What information do American companies need to prepare to change their names?

1. What is renaming?

The renaming of American companies is a simple form equivalent to changing the company structure. The renaming of American companies is just to stop describing the company's business, instead of forming a brand-new company or company. You can choose simple.

The name "modify". The name of an American company can be changed, but after the company is renamed, there is no new registration certificate, only the renaming document that proves the company's name change.

2. Three main types of company name change

1), company (INC)

Definition: It is an independent legal person registered and established by the state government. There are two kinds: type C company and type S company.

C- company-pay federal and state taxes according to income. Profits are handed over to shareholders, who have to pay income tax when they declare personal income tax.

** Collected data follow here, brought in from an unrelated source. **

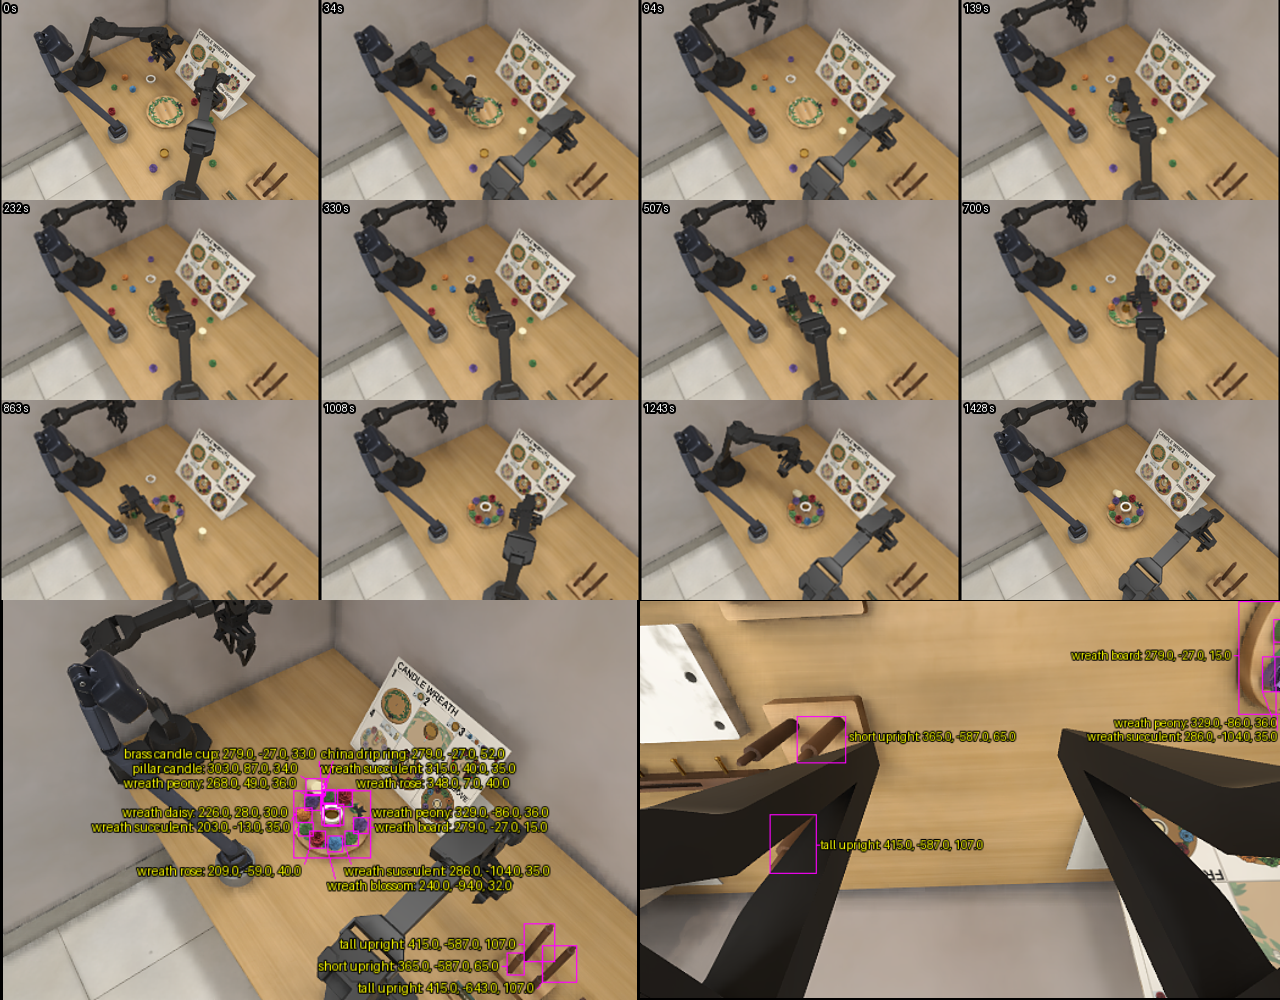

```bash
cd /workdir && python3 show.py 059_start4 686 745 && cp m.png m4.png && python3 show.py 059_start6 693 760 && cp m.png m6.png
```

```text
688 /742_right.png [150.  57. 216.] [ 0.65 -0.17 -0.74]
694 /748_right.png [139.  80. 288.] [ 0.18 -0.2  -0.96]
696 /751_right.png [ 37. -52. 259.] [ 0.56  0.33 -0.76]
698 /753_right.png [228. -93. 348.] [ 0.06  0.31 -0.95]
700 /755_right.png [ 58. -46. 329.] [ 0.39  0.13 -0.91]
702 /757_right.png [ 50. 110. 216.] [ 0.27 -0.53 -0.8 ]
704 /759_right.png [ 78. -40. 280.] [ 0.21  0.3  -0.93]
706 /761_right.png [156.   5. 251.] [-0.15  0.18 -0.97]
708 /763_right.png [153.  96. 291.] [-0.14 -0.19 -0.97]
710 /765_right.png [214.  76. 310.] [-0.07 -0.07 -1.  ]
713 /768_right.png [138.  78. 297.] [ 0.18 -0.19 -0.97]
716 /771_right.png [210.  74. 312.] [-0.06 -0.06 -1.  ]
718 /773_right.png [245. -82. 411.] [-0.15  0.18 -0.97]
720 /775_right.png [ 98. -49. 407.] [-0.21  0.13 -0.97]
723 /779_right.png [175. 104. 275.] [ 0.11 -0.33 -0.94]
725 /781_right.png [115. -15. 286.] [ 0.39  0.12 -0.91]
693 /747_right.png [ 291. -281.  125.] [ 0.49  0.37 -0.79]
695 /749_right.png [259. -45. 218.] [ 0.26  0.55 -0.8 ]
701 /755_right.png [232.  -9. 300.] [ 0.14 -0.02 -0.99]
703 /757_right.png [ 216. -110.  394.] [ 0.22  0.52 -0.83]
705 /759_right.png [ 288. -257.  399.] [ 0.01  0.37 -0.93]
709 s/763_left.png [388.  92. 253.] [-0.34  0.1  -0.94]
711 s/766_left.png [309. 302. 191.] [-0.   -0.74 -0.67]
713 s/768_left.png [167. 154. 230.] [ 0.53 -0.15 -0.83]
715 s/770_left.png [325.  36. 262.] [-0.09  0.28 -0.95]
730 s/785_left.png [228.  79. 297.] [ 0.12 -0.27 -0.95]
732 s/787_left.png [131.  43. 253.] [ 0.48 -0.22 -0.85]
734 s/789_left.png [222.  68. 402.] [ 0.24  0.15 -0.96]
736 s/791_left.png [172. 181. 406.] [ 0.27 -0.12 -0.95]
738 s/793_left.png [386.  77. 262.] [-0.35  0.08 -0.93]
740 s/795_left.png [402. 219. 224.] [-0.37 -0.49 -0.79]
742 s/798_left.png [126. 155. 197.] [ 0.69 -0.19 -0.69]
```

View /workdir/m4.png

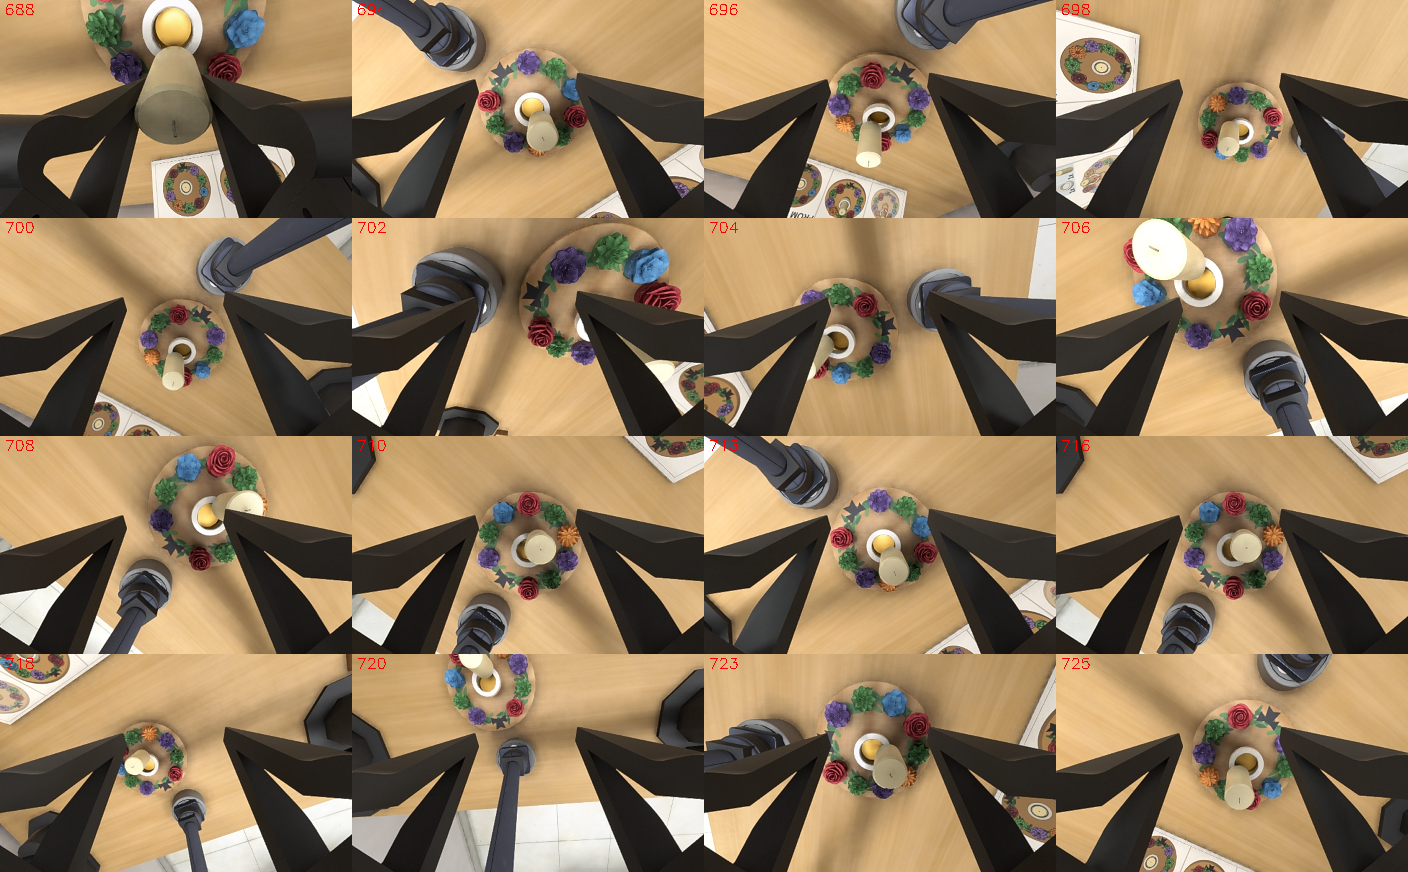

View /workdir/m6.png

Double taxation is its biggest drawback.

S-corporation-the legal characteristics are the same as those of C-Corporation, but it is not necessary to pay taxes directly, just declare income and pay personal income tax.

S company

superiority

The owner is only responsible for the shares invested. The existence of the company is not affected by the death of any owner or the transfer of shares. Unless otherwise stipulated in the articles of association, a statutory company enjoys the characteristics of existence. As an independent legal person, a limited partnership can own property, plaintiff or defendant.

Disadvantages: complicated record keeping, strict regulations and repeated tax payment.

2), limited liability company (LLC)

Definition: it is an independent legal person, between a partnership company and a statutory company, and bears the limited liability of a statutory company, and the tax laws of an individual or a partnership company.

limited liability company

Advantages are like partnership companies, and limited liability companies have operating agreements. A limited liability company may be composed of one or more members. Because it is

An independent legal person, limited partnership company can own property, plaintiff or defendant. Managers elected by members of a limited liability company may be individuals or other legal persons. Unless otherwise specified in the company structure, a limited liability company enjoys legal rights.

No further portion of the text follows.